I'm coding a small program to time and show, in a ordered fashion, my Rubik's cube solvings. But Python (3) keeps bothering me about times being used prior to global declaration. But what's strange is that IT IS declared, right on the beggining, as times = [] (yes, it's a list) and then again, on the function (that's where he complains) as times = [some, weird, list] and "globaling" it with global times.
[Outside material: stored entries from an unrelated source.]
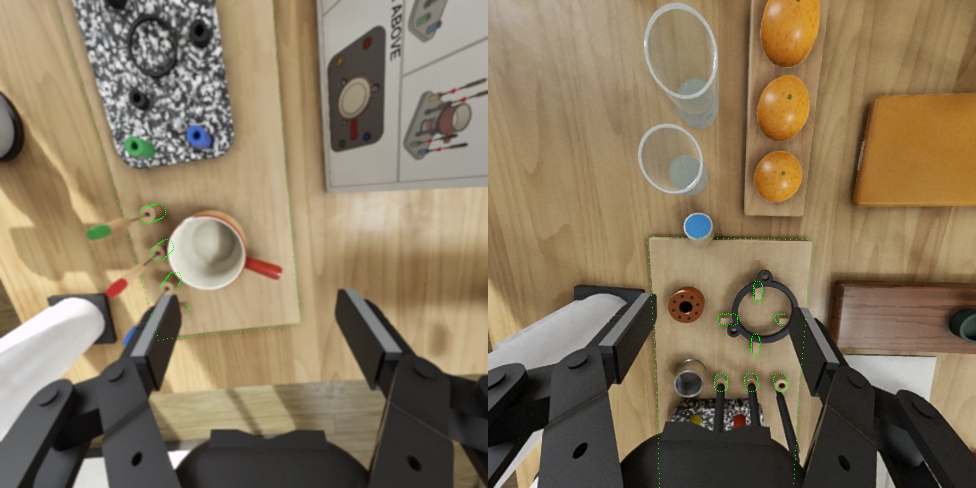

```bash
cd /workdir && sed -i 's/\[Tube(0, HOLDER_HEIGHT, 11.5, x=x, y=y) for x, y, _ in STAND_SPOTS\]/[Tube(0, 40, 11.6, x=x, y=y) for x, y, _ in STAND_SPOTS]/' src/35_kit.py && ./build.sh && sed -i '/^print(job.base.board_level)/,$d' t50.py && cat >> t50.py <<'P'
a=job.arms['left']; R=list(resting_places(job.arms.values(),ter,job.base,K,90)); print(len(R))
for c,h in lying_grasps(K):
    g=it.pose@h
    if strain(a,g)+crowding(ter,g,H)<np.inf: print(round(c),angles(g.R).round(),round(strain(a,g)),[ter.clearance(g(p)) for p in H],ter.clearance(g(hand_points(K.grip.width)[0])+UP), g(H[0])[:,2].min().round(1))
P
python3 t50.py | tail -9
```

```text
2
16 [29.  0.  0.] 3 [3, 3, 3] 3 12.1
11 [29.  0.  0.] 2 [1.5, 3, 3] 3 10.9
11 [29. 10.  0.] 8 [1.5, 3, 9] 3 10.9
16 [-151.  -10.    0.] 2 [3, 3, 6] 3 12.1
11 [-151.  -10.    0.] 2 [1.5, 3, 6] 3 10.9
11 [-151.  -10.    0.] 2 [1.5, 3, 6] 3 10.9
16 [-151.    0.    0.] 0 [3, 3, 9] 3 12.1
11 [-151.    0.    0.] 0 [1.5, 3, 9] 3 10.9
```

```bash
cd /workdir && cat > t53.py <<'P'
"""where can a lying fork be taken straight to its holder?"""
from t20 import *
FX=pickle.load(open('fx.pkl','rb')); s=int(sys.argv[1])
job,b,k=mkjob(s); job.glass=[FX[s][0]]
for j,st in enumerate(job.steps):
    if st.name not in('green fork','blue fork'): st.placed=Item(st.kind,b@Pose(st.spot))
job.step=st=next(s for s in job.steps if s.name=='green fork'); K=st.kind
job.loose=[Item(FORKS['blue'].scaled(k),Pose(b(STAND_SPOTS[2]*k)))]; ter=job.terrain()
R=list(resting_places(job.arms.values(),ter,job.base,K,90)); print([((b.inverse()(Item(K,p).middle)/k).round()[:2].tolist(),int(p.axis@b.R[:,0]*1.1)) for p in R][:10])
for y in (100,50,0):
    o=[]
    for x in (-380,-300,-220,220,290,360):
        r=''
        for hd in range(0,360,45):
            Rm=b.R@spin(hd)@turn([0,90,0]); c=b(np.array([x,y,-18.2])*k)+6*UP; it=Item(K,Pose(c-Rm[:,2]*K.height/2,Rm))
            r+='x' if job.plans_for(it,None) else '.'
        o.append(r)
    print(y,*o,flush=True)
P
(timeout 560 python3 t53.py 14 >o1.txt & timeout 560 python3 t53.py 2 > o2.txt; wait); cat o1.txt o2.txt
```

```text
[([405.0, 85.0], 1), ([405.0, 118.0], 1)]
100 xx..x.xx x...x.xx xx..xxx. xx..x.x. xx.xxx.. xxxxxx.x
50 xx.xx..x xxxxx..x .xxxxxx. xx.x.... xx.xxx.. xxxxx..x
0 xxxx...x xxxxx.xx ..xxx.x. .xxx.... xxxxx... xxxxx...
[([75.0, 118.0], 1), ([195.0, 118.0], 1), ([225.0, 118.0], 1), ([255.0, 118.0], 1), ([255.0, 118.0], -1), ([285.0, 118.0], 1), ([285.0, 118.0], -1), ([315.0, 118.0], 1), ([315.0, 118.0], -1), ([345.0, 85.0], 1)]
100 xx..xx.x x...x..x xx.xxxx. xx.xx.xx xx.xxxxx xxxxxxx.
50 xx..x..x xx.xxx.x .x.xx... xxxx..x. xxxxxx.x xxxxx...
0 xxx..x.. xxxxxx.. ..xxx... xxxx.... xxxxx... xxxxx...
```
Here is my code, so you may analyse it as you want:

import time

times = []

def timeit():
    input("Press ENTER to start: ")
    start_time = time.time()
    input("Press ENTER to stop: ")
    end_time = time.time()
    the_time = round(end_time - start_time, 2)
    print(str(the_time))
    times.append(the_time)
    global times
    main()
        
def main():
    print ("Do you want to...")
    print ("1. Time your solving")
    print ("2. See your solvings")
    dothis = input(":: ")
    if dothis == "1":
        timeit()
    elif dothis == "2":
        sorte_times = times.sort()
        sorted_times = sorte_times.reverse()
        for curr_time in sorted_times:
            print("%d - %f" % ((sorted_times.index(curr_time)+1), curr_time))
    else:
        print ("WTF? Please enter a valid number...")
        main()

main()

Any help would be very appreciated as I'm new in the world of Python.

Crusty answered 20/1, 2010 at 22:43 Comment(0)
G
49

The global declaration is when you declare that times is global

def timeit():
    global times # <- global declaration
    # ...

If a variable is declared global, it can't be used before the declaration.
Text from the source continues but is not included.